Selain itu, Intan mengaku, dia juga senang karena jamu dapat membuat orang jauh dari pegal linu dan sakit-sakitan. Ibaratnya seorang dokter, Intan mengatakan, dia dapat membantu orang lain untuk kesehatan.


Tak malu jual jamu 

Tidak menutup kemungkinan seseorang biasanya malu dengan profesi sebagai penjual jamu. Namun bagi Intan profesi itu justru membanggakannya.

Menurut dia, banyak keuntungan yang didapatkannya dengan berjualan jamu seperti membantu hidup sehat, mengenal resep tradisional dan mengenal beragam rempah yang ada.

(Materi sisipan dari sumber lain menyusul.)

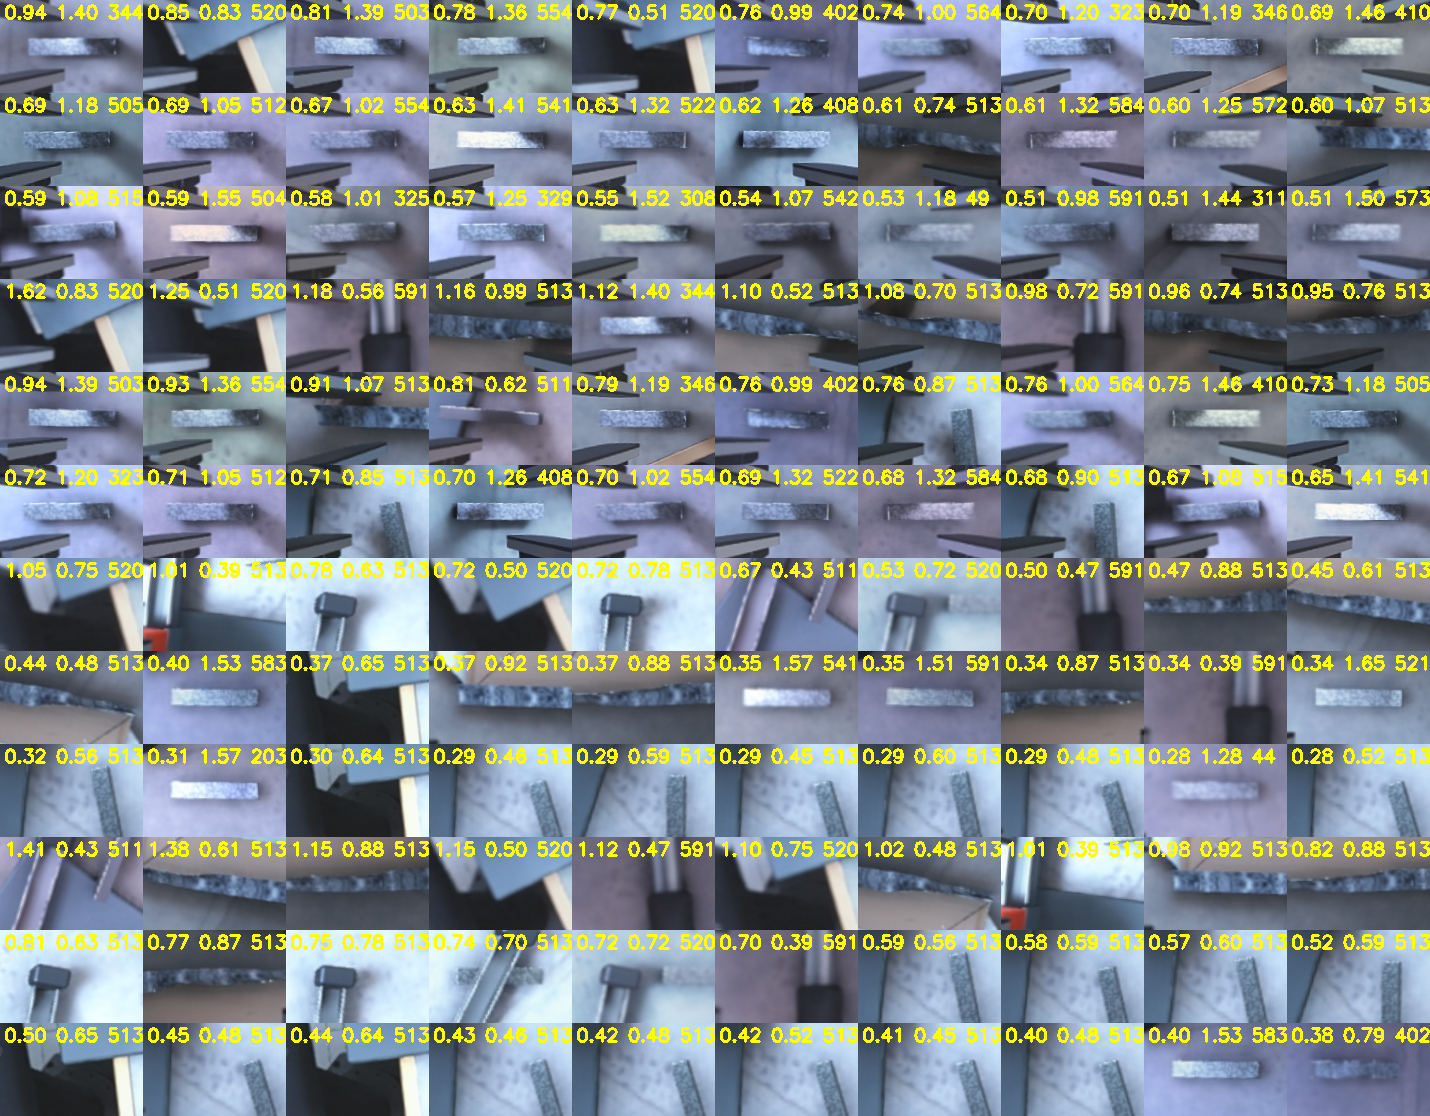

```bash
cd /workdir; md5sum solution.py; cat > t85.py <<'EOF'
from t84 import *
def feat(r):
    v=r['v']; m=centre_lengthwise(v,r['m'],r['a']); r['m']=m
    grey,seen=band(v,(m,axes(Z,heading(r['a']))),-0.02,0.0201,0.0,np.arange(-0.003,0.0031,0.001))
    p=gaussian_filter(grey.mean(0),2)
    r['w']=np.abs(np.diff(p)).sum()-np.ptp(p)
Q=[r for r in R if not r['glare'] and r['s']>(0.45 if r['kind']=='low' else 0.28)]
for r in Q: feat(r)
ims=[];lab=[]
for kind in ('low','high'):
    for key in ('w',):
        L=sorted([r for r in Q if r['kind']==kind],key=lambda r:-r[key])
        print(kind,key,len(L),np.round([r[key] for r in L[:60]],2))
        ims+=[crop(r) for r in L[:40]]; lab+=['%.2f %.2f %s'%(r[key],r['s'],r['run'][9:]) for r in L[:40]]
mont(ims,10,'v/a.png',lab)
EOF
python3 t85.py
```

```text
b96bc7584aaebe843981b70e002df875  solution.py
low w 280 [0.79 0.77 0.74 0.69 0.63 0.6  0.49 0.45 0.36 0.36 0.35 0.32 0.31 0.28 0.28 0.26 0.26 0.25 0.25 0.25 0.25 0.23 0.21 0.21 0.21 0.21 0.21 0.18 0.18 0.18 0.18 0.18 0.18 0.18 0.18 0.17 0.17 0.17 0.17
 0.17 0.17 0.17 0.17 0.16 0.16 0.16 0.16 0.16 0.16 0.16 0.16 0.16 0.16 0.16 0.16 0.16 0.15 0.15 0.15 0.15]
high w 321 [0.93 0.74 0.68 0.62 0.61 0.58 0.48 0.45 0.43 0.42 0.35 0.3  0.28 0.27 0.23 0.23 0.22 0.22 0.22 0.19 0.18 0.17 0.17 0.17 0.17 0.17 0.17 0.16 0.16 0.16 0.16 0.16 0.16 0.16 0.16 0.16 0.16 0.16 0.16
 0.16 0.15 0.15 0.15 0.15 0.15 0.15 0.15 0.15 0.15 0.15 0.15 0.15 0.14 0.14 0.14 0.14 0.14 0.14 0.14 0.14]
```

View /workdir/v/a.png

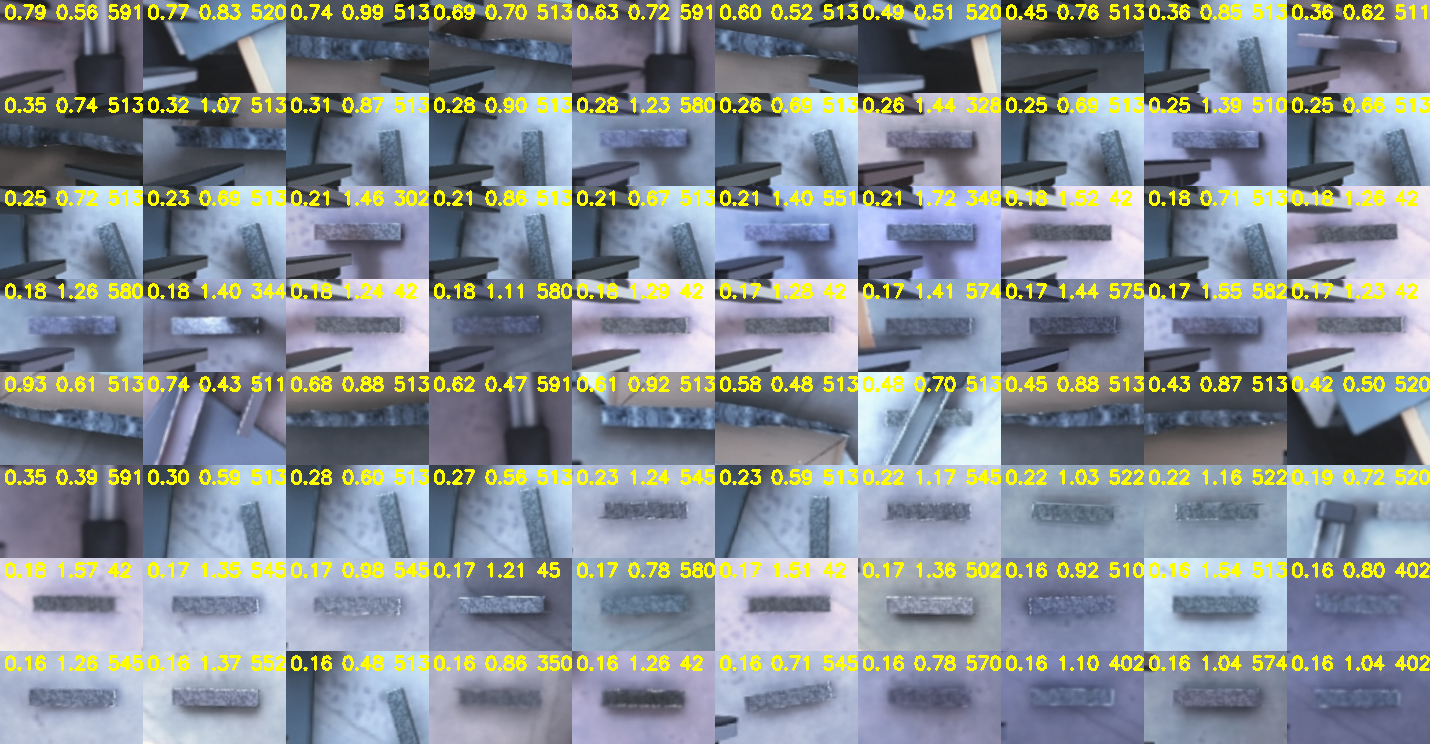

Tidak hanya itu, kebanggannya menjadi penjual jamu pun ditanamkan kepada kedua anaknya. “Saya selalu bilang kepada anak-anak saya, kalau ditanya profesi ayah dan ibu, bilang saja penjual jamu. Jangan malu untuk mengatakannya,” ucapnya.

Dari situlah justru Intan juga mendapat banyak pertanyaan dari orang tua murid lainnya yang ingin mengenal dan menikmati jamu miliknya.